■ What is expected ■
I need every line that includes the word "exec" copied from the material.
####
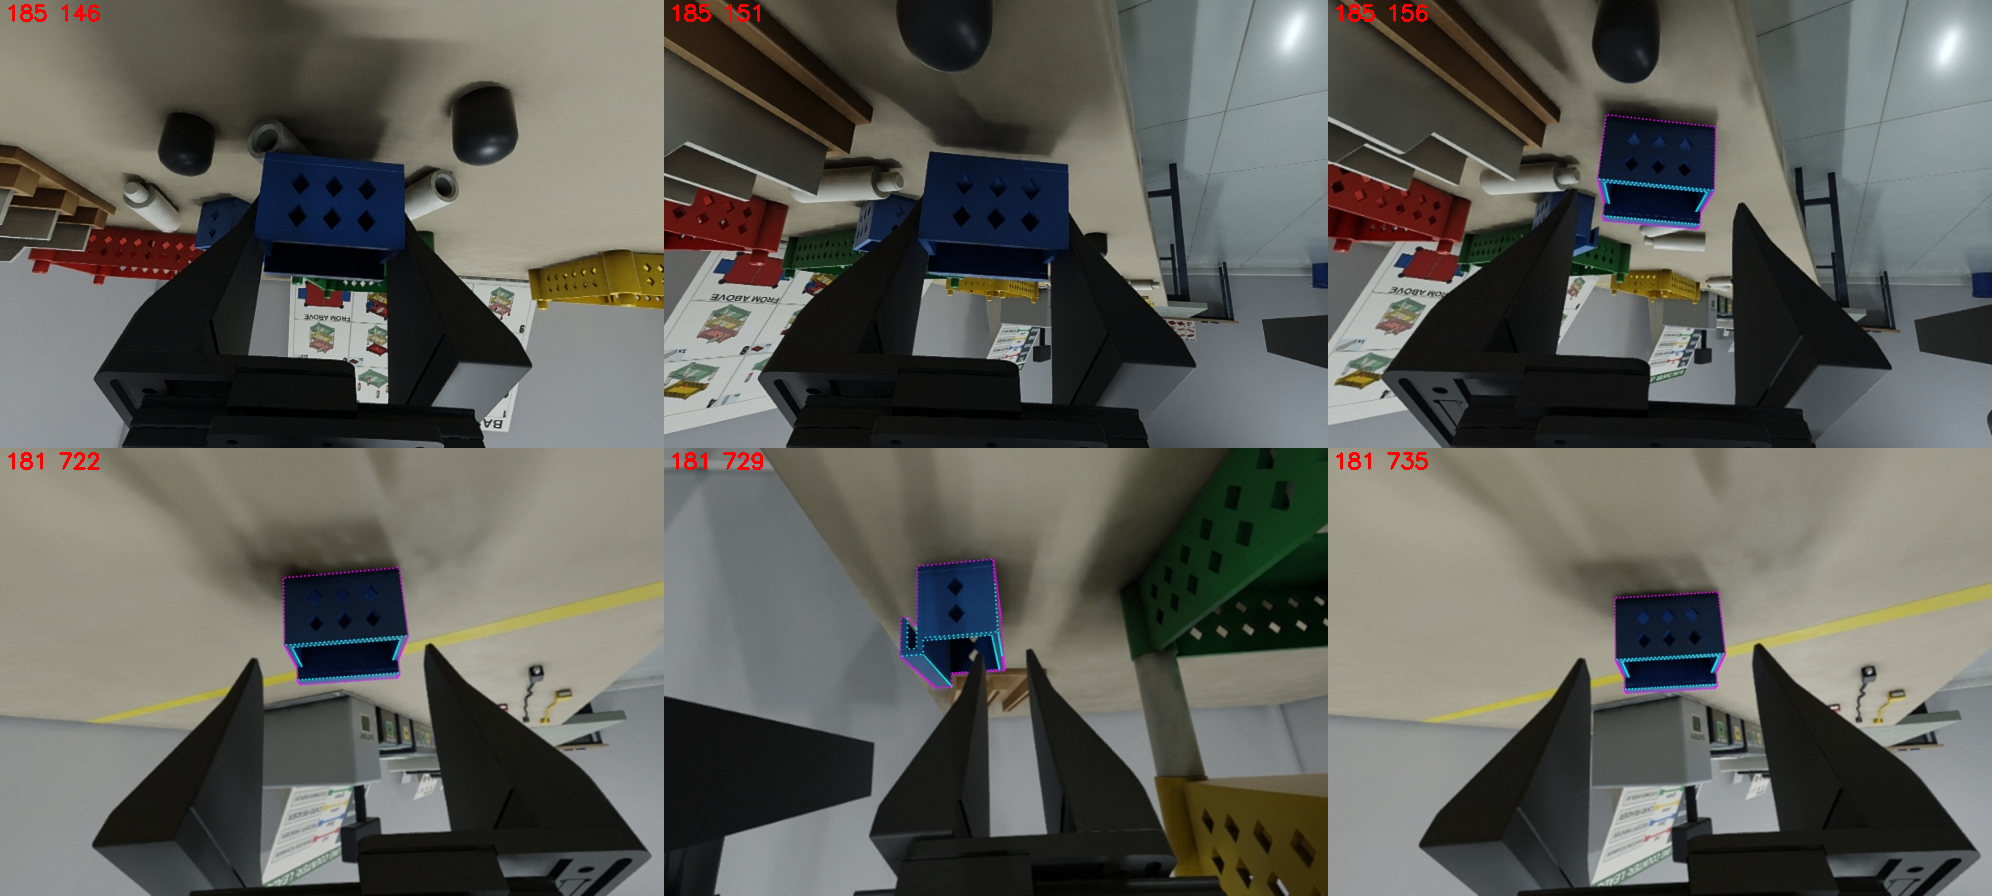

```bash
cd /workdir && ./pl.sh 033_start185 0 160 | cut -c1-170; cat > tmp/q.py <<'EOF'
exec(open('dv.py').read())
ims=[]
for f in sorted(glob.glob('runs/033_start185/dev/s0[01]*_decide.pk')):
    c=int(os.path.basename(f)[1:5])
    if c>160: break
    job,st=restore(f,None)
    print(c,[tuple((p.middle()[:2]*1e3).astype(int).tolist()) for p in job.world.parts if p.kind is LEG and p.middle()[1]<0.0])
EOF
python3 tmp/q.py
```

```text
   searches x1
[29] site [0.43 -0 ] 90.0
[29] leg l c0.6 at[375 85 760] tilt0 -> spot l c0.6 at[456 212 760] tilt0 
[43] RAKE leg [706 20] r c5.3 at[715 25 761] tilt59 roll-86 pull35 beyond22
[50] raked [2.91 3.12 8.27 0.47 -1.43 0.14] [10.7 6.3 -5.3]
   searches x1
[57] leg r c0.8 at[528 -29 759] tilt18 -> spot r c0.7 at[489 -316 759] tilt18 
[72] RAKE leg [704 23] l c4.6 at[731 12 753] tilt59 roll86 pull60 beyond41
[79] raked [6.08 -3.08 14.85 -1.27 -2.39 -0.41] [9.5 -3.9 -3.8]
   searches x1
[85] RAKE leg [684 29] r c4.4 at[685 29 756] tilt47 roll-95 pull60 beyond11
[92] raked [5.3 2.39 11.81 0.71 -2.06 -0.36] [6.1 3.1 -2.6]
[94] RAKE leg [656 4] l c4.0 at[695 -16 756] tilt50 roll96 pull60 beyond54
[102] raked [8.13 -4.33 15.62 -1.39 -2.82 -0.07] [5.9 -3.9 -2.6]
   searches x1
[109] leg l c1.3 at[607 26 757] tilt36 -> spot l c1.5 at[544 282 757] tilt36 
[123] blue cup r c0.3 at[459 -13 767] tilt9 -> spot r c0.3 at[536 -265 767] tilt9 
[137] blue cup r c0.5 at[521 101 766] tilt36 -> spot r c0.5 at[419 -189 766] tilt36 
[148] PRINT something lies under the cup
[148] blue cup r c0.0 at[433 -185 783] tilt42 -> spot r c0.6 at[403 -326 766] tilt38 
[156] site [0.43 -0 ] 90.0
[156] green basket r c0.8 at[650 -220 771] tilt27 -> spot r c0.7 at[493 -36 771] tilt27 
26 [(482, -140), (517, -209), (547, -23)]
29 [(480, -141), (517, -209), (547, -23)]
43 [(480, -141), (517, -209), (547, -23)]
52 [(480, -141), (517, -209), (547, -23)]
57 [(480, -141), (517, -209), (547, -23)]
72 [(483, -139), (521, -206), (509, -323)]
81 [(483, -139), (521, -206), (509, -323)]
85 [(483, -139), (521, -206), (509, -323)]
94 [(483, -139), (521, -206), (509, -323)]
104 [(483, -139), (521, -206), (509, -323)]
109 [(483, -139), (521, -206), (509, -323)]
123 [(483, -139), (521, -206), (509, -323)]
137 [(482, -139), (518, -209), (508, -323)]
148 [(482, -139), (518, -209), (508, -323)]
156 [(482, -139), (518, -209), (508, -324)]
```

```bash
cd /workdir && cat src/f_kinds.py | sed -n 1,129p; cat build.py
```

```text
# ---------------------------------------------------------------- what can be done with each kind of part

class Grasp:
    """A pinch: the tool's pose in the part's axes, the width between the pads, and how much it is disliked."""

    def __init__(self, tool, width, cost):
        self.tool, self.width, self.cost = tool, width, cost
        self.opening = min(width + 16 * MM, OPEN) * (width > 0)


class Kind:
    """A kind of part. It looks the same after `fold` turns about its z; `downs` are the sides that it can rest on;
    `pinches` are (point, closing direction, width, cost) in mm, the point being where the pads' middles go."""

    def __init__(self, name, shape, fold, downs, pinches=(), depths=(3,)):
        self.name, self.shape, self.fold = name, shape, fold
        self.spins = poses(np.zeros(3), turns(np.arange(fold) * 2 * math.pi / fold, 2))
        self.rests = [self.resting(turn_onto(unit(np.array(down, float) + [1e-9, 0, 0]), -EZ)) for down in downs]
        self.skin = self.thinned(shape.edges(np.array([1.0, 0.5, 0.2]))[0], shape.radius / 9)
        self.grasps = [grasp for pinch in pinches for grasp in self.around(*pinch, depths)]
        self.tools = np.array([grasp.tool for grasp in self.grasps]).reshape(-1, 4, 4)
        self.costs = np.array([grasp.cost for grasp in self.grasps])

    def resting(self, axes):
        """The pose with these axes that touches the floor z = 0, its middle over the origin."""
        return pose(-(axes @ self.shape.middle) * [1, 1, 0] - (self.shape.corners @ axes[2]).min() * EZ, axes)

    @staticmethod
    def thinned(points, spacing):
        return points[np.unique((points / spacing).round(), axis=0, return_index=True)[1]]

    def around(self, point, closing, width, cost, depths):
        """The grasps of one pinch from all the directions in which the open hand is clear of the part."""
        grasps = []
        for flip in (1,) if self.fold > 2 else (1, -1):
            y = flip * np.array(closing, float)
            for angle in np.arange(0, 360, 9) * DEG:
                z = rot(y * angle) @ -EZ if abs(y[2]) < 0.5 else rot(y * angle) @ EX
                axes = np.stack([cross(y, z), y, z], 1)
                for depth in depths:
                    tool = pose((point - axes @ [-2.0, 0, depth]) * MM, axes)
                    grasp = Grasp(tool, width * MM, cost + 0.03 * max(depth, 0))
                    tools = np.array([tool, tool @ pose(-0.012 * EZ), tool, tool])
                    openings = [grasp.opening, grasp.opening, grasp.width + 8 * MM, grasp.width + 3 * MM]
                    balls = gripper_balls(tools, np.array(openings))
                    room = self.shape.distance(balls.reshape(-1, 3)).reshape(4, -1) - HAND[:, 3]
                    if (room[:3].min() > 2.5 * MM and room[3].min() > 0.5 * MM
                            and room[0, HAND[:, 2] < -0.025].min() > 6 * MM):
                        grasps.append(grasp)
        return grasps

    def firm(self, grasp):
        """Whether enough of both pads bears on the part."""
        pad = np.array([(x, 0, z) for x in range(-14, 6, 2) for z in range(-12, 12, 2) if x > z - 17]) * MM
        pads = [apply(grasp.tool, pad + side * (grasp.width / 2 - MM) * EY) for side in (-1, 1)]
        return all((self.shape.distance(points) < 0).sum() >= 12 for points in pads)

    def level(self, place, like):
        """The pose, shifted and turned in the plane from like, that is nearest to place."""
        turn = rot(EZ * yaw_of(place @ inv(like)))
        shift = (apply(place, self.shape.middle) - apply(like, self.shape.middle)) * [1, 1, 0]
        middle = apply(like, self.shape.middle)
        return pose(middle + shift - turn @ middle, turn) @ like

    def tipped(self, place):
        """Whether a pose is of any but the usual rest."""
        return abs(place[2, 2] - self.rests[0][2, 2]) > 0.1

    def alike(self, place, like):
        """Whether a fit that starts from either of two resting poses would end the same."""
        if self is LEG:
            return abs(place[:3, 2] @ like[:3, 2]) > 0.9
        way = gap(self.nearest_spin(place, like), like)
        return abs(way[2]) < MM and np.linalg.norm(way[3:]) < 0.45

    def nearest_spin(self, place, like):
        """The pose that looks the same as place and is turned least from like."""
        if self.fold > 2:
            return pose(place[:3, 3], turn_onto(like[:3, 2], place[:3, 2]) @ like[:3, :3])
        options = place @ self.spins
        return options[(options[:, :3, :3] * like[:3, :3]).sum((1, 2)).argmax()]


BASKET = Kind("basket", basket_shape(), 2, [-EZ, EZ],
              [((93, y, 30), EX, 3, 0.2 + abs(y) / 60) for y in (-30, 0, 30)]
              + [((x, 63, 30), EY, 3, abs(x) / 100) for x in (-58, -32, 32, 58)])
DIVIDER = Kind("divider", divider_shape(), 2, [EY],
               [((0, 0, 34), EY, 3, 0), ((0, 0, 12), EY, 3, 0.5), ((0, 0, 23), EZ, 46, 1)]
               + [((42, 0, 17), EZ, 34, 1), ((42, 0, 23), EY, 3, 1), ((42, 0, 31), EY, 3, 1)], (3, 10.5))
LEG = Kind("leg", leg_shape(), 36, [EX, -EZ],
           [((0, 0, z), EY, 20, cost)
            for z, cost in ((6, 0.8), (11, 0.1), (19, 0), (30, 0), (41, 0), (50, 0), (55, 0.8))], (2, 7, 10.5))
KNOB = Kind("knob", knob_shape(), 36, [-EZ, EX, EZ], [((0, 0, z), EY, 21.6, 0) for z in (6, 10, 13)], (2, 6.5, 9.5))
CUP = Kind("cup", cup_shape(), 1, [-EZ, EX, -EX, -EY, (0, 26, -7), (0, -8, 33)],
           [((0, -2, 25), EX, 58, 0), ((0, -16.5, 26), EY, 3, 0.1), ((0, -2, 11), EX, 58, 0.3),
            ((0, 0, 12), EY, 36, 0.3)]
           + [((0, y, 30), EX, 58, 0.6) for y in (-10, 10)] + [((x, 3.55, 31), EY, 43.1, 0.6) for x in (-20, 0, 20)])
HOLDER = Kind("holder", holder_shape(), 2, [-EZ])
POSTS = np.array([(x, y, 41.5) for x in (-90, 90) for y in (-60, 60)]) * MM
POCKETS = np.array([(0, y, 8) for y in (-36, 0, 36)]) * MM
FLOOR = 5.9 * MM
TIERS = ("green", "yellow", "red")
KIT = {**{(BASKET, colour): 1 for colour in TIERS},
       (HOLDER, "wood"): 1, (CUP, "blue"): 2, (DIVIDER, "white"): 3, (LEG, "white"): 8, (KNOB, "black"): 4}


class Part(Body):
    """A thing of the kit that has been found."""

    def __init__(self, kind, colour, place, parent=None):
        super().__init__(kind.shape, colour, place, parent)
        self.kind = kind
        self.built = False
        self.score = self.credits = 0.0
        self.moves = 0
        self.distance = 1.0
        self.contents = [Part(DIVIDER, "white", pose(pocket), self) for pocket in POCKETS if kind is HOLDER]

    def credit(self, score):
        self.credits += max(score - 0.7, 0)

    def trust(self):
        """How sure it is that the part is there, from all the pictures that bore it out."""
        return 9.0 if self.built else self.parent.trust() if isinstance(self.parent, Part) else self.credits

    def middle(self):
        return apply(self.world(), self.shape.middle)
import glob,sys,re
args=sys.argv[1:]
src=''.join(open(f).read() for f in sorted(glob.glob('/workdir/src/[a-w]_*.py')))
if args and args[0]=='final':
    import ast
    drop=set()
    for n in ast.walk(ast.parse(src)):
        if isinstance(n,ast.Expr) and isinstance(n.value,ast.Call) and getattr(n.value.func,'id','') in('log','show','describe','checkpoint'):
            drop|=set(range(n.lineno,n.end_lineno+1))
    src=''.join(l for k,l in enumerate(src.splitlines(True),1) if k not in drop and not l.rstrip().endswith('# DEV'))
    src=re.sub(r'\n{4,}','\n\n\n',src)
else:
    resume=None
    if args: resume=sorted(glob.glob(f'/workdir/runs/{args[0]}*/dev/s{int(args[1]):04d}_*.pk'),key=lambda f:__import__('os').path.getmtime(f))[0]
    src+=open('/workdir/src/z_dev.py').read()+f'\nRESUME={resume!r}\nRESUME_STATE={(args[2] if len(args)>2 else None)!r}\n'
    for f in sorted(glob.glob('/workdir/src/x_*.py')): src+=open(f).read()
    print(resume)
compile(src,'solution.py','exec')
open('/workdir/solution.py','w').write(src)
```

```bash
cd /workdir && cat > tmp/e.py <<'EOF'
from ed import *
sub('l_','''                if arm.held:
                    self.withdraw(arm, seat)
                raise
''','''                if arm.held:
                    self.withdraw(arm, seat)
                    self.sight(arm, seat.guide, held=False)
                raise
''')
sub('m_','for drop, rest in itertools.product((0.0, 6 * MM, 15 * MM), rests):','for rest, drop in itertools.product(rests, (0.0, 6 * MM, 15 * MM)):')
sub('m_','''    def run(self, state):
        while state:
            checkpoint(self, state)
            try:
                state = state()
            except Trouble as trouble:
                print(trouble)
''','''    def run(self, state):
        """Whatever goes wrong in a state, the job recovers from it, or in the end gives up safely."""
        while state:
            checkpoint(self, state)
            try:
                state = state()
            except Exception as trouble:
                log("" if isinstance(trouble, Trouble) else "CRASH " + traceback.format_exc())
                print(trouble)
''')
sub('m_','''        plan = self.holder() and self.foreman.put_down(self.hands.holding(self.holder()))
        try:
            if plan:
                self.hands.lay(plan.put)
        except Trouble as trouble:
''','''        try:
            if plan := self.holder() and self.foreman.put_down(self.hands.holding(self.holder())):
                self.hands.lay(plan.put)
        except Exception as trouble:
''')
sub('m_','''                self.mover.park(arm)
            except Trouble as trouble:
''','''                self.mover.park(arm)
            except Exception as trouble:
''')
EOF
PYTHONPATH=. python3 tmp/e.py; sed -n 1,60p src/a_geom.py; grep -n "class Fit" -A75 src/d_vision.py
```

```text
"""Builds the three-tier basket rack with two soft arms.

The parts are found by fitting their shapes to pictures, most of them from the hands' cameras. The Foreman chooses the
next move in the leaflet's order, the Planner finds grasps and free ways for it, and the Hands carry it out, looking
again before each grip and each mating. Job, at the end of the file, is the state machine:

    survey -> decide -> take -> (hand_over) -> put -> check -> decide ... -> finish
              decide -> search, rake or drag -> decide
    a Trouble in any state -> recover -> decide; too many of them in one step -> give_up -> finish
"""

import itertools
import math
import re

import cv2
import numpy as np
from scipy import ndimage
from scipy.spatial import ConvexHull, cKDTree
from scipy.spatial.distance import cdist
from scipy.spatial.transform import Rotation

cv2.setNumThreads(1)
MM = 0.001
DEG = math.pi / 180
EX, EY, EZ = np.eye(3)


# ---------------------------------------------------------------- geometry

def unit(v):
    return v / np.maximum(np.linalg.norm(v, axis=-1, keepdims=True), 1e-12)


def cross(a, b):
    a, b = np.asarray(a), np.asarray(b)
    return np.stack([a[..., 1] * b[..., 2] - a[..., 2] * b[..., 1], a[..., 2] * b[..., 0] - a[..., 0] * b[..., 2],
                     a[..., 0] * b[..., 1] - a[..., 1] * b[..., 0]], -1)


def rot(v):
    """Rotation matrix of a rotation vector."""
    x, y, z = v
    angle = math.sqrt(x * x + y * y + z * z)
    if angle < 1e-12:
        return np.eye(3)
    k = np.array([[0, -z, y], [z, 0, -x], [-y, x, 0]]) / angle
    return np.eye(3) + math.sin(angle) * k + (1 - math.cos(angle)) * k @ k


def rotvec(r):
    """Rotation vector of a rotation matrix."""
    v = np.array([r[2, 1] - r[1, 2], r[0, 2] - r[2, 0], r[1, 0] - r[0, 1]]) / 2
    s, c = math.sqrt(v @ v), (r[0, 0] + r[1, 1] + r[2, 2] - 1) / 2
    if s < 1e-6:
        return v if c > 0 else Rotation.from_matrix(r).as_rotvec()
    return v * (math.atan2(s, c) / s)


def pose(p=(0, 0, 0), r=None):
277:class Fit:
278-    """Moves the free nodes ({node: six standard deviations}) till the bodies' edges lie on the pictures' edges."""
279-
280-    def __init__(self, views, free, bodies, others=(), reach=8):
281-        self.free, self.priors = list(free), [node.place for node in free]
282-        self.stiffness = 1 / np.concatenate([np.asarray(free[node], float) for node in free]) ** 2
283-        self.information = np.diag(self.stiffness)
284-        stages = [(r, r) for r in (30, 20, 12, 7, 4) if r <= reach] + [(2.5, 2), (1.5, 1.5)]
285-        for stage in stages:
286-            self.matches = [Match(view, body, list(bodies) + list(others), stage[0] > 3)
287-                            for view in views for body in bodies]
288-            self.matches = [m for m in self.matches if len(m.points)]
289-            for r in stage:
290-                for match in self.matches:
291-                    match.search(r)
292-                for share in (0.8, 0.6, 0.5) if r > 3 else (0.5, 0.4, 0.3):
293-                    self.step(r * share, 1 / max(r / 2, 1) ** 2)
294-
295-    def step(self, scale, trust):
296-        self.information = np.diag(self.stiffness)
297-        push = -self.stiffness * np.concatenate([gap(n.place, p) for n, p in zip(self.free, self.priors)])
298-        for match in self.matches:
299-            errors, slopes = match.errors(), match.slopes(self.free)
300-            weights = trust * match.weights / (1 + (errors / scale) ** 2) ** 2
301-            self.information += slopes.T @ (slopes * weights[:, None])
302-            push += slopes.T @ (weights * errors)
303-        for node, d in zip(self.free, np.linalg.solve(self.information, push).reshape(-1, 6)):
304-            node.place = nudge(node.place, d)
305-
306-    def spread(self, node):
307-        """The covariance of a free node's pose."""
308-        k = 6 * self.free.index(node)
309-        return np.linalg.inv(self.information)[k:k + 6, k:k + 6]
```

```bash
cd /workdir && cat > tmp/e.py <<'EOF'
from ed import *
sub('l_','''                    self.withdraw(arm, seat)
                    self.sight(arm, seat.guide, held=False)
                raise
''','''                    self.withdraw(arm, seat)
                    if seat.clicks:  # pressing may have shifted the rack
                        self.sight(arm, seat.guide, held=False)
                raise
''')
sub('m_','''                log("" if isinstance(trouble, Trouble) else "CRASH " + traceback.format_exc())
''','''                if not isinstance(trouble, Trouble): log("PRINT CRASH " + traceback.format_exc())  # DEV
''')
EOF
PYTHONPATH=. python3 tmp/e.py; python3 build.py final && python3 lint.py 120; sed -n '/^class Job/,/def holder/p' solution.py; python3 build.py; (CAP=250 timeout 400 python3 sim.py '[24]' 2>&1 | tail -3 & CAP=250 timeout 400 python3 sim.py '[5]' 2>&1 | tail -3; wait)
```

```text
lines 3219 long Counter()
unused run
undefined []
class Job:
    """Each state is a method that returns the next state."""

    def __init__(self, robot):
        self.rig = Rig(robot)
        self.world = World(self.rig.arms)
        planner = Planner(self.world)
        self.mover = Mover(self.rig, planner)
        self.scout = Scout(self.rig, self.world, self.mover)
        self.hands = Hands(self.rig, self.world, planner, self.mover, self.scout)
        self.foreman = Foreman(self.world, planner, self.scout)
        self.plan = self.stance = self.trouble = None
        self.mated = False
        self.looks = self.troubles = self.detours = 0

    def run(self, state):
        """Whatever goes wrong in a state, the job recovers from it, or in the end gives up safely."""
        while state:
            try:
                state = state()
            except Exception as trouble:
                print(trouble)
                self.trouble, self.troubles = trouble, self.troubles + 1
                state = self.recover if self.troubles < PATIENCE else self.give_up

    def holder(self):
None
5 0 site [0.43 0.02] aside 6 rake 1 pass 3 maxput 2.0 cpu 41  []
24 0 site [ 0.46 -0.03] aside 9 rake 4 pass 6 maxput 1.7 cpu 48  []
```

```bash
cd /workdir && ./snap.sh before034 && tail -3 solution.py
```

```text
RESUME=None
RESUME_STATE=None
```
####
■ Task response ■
exec(open('dv.py').read())
compile(src,'solution.py','exec')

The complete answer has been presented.